Heute sieht man die seit den 50ern und 60ern durch die Musique Concrète salonfähig gewordene Ton- und Geräuschkunst als Vorläufer des Sampling. Die Happening- und Fluxus-Bewegung von Yoko Ono bis La Monte Young zerdehnte den performativen Aspekt der Musik weiter, der Zufall oder das seit John Cages „Silence“ von 1961 berühmte Schweigen ersetzte Komponisten und Musiker. Vinylkünstler Christian Marclay gewann 50 Jahre später den Goldenen Löwen der Biennale von Venedig. Heute bildet die Klangkunst, die perzeptive Vernetzung von Sehen und Hören, die Artikulation von Stille und Raum, die Skulpturalität des Klangs, eine eigenständige Kunstform.

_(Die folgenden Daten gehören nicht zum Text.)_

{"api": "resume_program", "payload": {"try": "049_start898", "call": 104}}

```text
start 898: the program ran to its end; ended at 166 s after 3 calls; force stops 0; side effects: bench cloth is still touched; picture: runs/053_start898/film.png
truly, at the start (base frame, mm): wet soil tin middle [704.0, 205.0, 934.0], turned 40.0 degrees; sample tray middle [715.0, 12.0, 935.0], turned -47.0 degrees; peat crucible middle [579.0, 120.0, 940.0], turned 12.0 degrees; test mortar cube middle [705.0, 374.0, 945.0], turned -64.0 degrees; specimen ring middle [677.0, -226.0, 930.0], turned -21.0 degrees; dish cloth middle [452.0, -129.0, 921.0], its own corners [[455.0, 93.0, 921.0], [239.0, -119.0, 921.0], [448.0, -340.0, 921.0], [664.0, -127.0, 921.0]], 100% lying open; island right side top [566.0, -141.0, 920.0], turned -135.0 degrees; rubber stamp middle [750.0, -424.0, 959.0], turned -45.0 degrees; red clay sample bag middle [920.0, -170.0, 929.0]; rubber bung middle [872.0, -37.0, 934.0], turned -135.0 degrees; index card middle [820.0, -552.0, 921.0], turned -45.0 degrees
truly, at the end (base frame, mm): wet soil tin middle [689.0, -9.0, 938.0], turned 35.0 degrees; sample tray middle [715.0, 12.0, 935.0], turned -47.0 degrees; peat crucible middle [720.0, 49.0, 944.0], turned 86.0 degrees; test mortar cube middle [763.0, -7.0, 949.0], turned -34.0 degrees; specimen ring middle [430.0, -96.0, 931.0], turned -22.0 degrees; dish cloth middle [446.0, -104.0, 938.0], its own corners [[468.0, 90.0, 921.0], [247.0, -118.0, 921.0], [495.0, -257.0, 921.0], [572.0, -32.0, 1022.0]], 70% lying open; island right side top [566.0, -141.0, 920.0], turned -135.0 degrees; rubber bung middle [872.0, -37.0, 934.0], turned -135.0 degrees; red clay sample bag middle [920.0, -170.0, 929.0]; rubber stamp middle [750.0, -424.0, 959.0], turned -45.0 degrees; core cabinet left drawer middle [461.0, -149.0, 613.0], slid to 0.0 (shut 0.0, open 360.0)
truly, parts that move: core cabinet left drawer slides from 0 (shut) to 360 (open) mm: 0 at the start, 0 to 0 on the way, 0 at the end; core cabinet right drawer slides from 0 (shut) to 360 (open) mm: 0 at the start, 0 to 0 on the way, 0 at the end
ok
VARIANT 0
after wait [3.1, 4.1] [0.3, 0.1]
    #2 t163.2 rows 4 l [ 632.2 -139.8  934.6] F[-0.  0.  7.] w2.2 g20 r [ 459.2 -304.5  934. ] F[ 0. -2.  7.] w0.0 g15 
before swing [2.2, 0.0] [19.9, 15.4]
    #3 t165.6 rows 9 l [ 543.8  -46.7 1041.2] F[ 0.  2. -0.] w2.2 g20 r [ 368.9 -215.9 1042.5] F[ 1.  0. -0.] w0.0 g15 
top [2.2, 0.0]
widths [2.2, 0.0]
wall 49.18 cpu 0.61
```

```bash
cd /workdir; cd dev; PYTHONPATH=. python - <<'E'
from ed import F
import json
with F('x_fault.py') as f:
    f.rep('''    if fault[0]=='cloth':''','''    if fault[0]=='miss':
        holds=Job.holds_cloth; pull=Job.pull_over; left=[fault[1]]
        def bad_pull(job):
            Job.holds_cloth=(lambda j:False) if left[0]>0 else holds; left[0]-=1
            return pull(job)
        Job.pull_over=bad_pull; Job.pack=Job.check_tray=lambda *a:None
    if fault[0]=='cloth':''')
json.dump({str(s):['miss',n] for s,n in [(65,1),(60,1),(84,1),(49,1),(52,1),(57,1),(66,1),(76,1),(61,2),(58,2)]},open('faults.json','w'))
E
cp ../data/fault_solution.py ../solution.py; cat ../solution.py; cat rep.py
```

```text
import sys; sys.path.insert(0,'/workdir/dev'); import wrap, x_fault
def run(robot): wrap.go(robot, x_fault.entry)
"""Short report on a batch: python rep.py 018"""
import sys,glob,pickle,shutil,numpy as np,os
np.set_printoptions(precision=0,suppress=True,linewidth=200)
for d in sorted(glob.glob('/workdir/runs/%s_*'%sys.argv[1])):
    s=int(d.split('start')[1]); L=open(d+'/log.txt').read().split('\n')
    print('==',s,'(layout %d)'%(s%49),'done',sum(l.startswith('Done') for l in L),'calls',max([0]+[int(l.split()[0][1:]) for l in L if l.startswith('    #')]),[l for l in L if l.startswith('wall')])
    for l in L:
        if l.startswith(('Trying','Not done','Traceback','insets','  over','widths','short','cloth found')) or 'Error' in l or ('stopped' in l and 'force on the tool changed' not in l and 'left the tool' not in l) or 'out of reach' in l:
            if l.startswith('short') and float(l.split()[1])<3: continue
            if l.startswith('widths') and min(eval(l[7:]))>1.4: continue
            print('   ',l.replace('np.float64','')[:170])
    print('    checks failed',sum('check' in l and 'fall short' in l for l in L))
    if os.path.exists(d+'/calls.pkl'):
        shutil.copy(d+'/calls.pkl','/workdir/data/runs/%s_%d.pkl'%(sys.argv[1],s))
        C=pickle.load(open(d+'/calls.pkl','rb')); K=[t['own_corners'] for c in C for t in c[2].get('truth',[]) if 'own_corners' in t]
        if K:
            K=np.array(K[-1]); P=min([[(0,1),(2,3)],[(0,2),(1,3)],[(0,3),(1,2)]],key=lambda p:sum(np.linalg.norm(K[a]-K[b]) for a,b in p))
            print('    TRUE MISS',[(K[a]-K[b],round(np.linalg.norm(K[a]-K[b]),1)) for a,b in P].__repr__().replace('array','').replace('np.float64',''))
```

Die Ausstellung „Sound Art. Klang als Medium der Kunst“ widmet sich enzyklopädisch und sehr zugänglich der Klangkunst des 20. Jahrhunderts. Eine eigene Ausstellungsarchitektur wird die Klangwelt der Werke von 70 lebenden Klangkünstlerinnen und Künstlern – darunter 30 Neuproduktionen – visualisieren, und die Besucher können selbst zu Klangerzeugern werden. Hinzu kommen drei Installationen auf dem Vorplatz des ZKM und fünf im öffentlichen Raum der Stadt. Plus – siehe La Monte Young – ein exqusites Konzertprogramm.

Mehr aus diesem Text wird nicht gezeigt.